The project documentation contains some more examples, and comparison with Python.

## Limitations and Other Issues

### Nearest Neighbor Calculation

uwot leans heavily on the Annoy library for approximate nearest neighbor search. As a result, compared to the Python version of UMAP, uwot has much more limited support for different distance measurements, and no support for sparse matrix data input.

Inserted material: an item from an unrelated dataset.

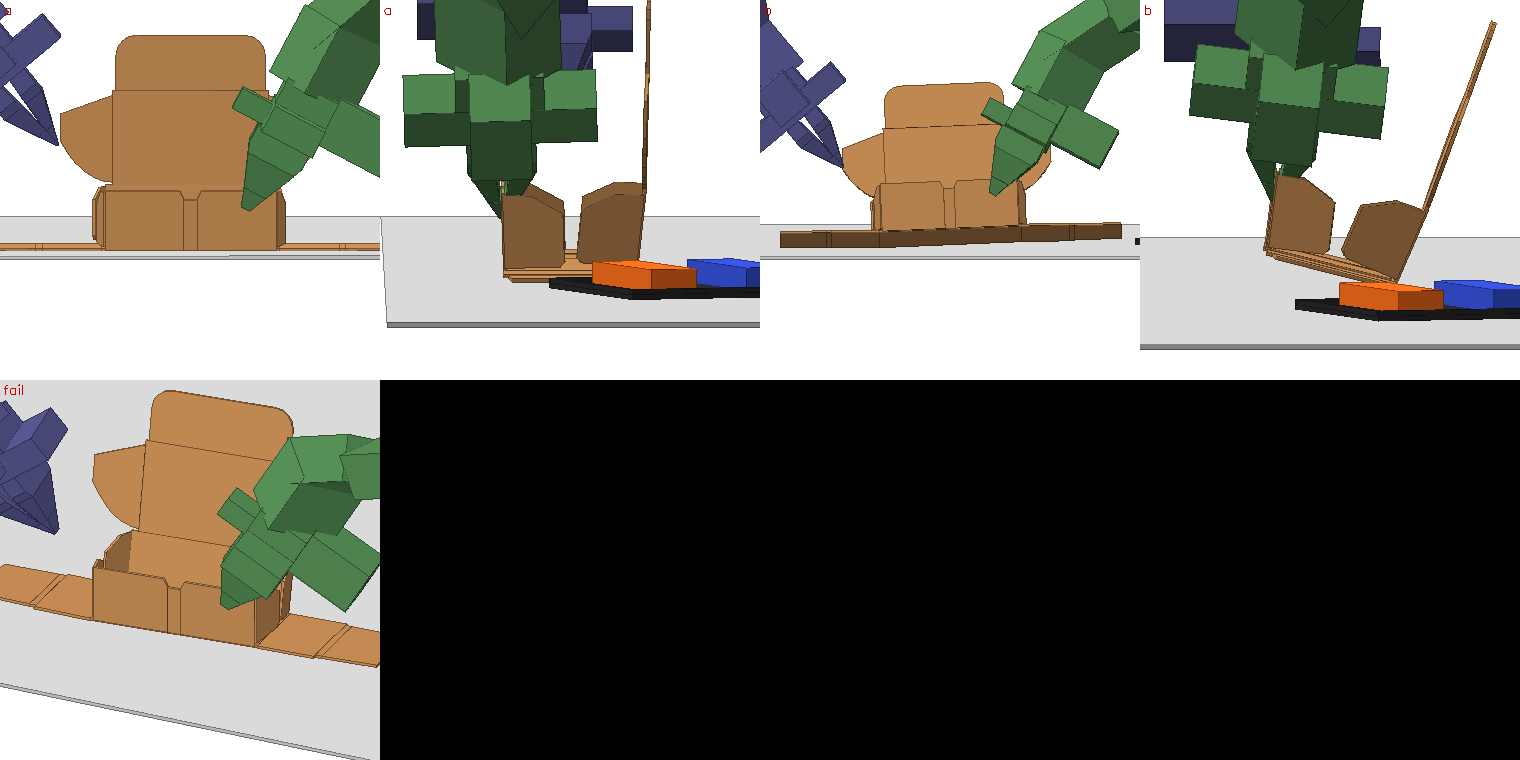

However, uwot does let you pass in nearest neighbor data. So if you have access to other nearest neighbor methods, you can generate data that can be used with uwot. See the Nearest Neighbor Data Format article. Or if you can calculate a distance matrix for your data, you can pass it in as dist object.

For larger distance matrices, you can pass in a sparseMatrix (from the Matrix package).

Experience with COIL-100, which has 49,152 features, suggests that Annoy will definitely struggle with datasets of this dimensionality. Even 3000 dimensions can cause problems, although this is not a difficulty specific to Annoy. Reducing the dimensionality with PCA to an intermediate dimensionality (e.g. 100) can help. Use e.g. pca = 100 to do this. This can also be slow on platforms without good linear algebra support and you should assure yourself that 100 principal components won’t be throwing away excessive amounts of information.

### Spectral Initialization

The spectral initialization default for umap (and the Laplacian Eigenmap initialization, init = "laplacian") can sometimes run into problems. If it fails to converge it will fall back to random initialization, but on occasion I’ve seen it take an extremely long time (a couple of hours) to converge. Recent changes have hopefully reduced the chance of this happening, but if initialization is taking more than a few minutes, I suggest stopping the calculation and using the scaled PCA (init = "spca") instead.

## Supporting Libraries

All credit to the following packages which do a lot of the hard work:

• Coordinate initialization uses RSpectra to do the eigendecomposition of the normalized Laplacian.
• The optional PCA initialization and initial dimensionality reduction uses irlba.
• The smooth k-nearest neighbor distance and stochastic gradient descent optimization routines are written in C++ (using Rcpp, aping the Python code as closely as possible.
• Some of the multi-threading code is based on RcppParallel.